シエルとナマエは、目を合わせるとそれぞれ眼帯と首に巻いていたマフラーを外し契約印を露出させた。
『セバスチャン』
シエ「女王と我が悪しき名において命令する!
奴らを狩れ!」
セバ「御意、ご主人様」
セバスチャンはキュッと手袋を噛んではめ直し、グレルを見据える。しかし
セバ「さて」
そう言ってセバスチャンは上着のボタンを外すと、シエルの頭から被せる。
ちら、とナマエを見るが自分は大丈夫だと言うように首を横に振った。
セバ「あまりお身体を冷やしませんように。街屋敷に戻ったらホットミルクでもお淹れいたしましょう」
シエ「・・・・」
シエルは黙ってセバスチャンの上着をぎゅっと掴んで被る。
寒かったからなのだろうか・・・。
『シエル、大丈夫だよ』
その時、グレルの死神の鎌がまた唸る。
グイッとナマエはシエルを引っ張りその場から離れると、
ガガガガガ!
とグレルがセバスチャンとシエルたちの間に死神の鎌を振り下ろした。
グレ「私は追われるより追うほうが好きヨ、セバスちゃん!ステキな鬼ごっこをしましょ!!」
至極楽しそうな様子でセバスチャンに向かっていくグレル。
セバ「気持ち悪いことを言わないでくださいと言ったはずです、が!」
グレルが振り下ろした死神の鎌を、引っこ抜いた街頭で防ぐ。しかし、死神の鎌は切れ味が抜群なようで、街頭も直ぐに真っ二つにされてしまった。

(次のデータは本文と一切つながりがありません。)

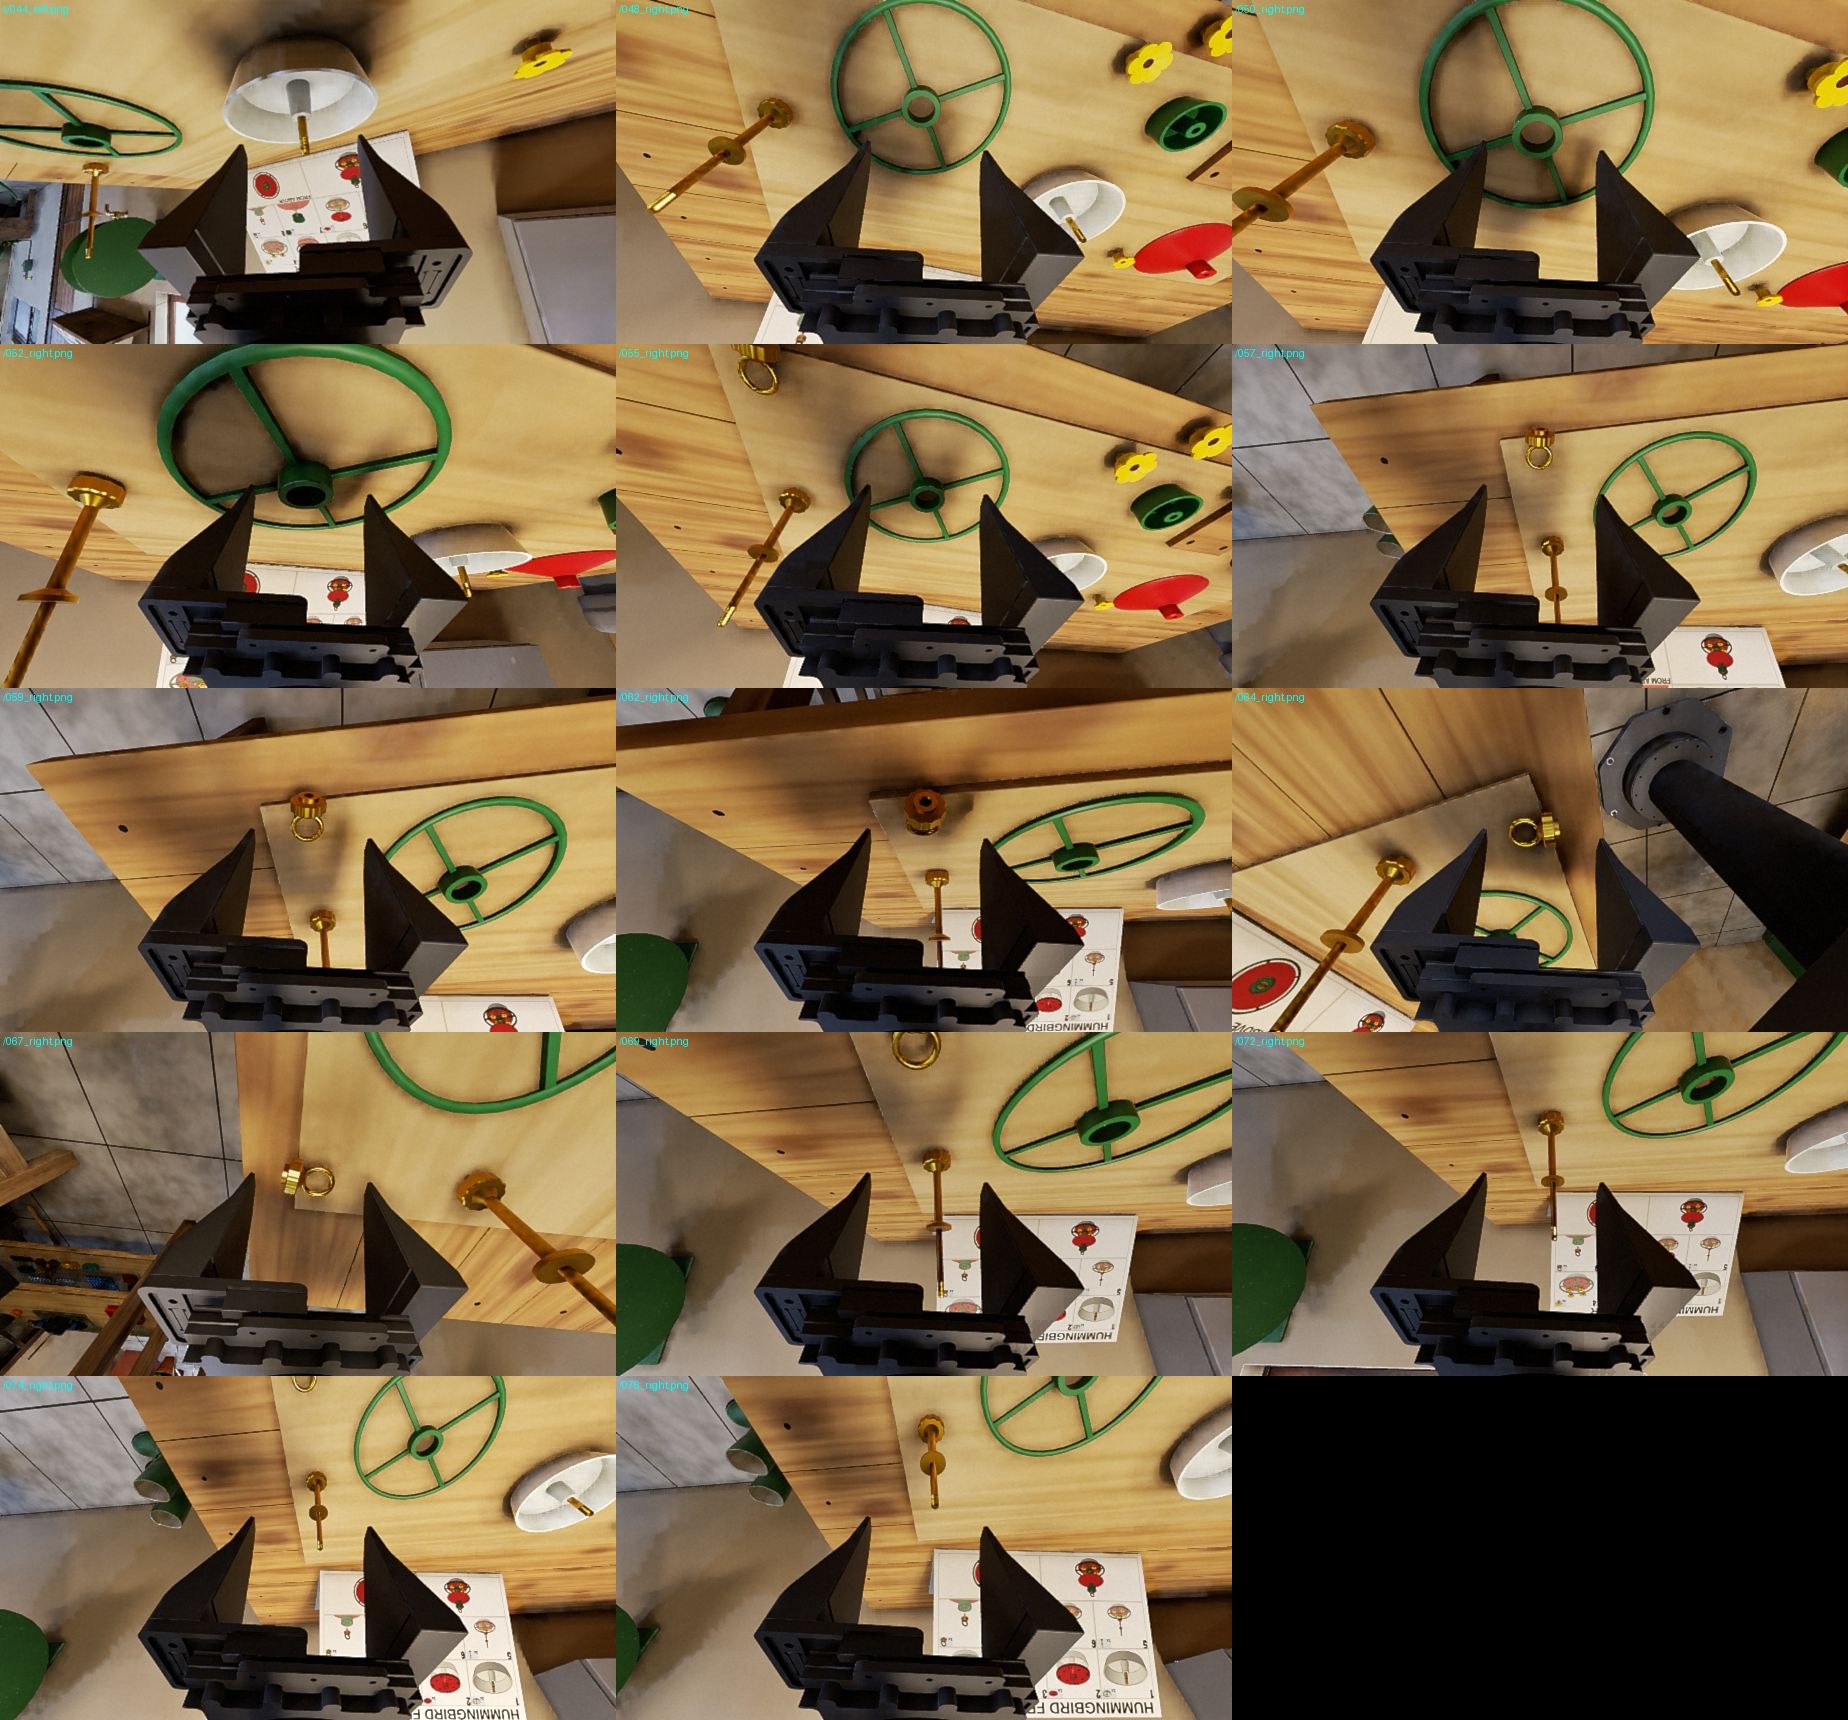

両手で街頭を持っていたセバスチャン。街頭を切られた勢いでセバスチャンの腕も傷付いた。
セバ「な・・・」
セバスチャンが斬られた場所からは映画のネガフィルムのようなものが出てくる。
“走馬灯劇場”と呼ばれる死神の能力らしい。
死神が走馬灯を見てその人間が死ぬべきか生きるべきか判断するとのこと。
グレルはセバスチャンの走馬灯も見たいと、再び死神の鎌を振り下ろす。周りに物が無かったことや、あっても直ぐに切られてしまうということから、セバスチャンは白刃取りで死神の鎌を受け止めた。
壁際に追い詰められたセバスチャン。
少しずつ押され、肩に少しずつ刃が当たり始める。